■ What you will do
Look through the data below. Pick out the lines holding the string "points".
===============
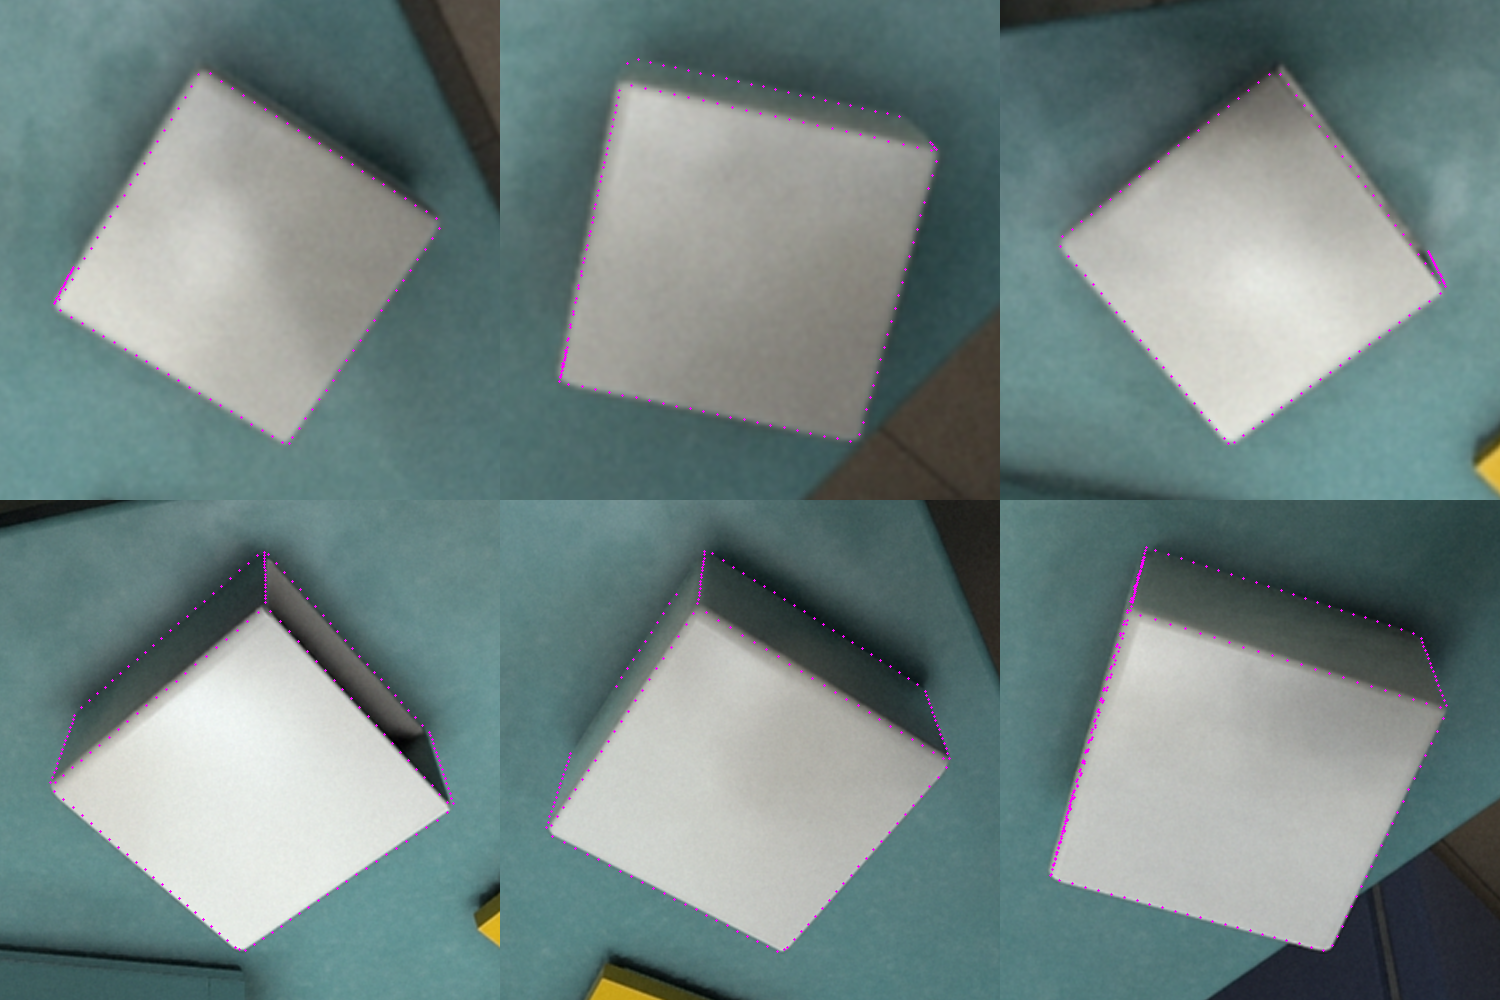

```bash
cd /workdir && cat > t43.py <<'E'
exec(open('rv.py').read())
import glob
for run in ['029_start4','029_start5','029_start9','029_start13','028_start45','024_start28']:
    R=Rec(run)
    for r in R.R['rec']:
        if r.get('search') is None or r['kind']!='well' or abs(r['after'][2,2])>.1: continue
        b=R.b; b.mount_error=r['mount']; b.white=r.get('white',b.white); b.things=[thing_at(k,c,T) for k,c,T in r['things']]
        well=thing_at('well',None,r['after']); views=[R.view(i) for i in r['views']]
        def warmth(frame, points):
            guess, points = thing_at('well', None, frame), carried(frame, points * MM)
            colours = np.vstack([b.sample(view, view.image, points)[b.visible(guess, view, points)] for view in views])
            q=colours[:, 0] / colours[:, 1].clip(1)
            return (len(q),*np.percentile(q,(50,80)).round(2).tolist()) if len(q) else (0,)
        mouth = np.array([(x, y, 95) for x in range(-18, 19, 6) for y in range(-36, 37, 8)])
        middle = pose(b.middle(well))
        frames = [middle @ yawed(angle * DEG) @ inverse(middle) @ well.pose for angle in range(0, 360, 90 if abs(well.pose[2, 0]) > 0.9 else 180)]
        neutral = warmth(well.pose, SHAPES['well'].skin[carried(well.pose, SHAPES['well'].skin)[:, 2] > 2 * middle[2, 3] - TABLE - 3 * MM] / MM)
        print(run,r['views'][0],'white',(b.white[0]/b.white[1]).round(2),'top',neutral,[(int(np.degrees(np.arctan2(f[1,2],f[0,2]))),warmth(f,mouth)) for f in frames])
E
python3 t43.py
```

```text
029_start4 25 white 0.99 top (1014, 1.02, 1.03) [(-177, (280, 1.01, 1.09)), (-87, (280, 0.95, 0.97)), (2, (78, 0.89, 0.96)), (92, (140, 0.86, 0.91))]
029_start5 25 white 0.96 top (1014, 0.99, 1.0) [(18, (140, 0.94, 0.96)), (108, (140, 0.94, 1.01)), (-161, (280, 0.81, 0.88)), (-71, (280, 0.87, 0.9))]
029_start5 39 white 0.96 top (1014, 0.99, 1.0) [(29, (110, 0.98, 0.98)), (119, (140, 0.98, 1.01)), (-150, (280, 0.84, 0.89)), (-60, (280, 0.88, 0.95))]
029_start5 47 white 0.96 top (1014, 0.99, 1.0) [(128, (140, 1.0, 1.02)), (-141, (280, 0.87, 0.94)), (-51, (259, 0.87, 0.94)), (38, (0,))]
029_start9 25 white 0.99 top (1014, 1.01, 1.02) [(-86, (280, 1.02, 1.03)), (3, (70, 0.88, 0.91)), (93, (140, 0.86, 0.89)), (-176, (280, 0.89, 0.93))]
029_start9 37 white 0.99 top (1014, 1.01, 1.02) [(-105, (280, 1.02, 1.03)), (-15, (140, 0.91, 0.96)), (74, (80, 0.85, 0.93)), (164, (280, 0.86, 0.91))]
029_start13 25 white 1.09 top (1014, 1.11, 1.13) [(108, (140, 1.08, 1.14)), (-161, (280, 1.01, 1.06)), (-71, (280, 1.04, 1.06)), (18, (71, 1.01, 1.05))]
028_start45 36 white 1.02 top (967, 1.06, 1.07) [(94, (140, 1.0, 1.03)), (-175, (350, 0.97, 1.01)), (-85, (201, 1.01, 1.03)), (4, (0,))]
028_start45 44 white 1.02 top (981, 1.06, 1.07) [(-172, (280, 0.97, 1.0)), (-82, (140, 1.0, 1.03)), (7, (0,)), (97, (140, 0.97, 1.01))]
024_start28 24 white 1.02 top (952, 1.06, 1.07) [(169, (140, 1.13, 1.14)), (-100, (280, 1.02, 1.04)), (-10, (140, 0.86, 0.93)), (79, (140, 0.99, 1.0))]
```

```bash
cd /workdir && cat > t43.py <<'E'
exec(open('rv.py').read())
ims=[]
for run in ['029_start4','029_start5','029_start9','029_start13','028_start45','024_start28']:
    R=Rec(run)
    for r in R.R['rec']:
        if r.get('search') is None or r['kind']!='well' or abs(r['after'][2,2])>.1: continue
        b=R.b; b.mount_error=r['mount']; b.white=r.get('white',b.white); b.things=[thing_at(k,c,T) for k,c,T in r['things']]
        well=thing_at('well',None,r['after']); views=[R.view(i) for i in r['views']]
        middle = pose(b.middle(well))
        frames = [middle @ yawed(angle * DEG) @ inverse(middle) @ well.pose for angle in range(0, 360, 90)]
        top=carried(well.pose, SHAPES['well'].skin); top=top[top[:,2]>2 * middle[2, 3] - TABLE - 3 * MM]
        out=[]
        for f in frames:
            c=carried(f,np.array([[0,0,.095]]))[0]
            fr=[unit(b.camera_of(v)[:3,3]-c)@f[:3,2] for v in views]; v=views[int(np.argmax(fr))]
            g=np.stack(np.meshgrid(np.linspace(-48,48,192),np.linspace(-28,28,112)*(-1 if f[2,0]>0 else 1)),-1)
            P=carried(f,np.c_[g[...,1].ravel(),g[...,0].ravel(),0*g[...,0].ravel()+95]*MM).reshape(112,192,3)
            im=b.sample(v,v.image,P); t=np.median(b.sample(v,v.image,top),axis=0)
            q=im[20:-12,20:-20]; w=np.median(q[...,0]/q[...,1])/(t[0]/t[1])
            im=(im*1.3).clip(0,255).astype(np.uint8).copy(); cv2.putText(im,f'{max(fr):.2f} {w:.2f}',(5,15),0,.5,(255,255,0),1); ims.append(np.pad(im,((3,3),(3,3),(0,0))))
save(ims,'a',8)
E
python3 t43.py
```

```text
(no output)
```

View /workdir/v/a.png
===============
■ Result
        def warmth(frame, points):
            guess, points = thing_at('well', None, frame), carried(frame, points * MM)
            colours = np.vstack([b.sample(view, view.image, points)[b.visible(guess, view, points)] for view in views])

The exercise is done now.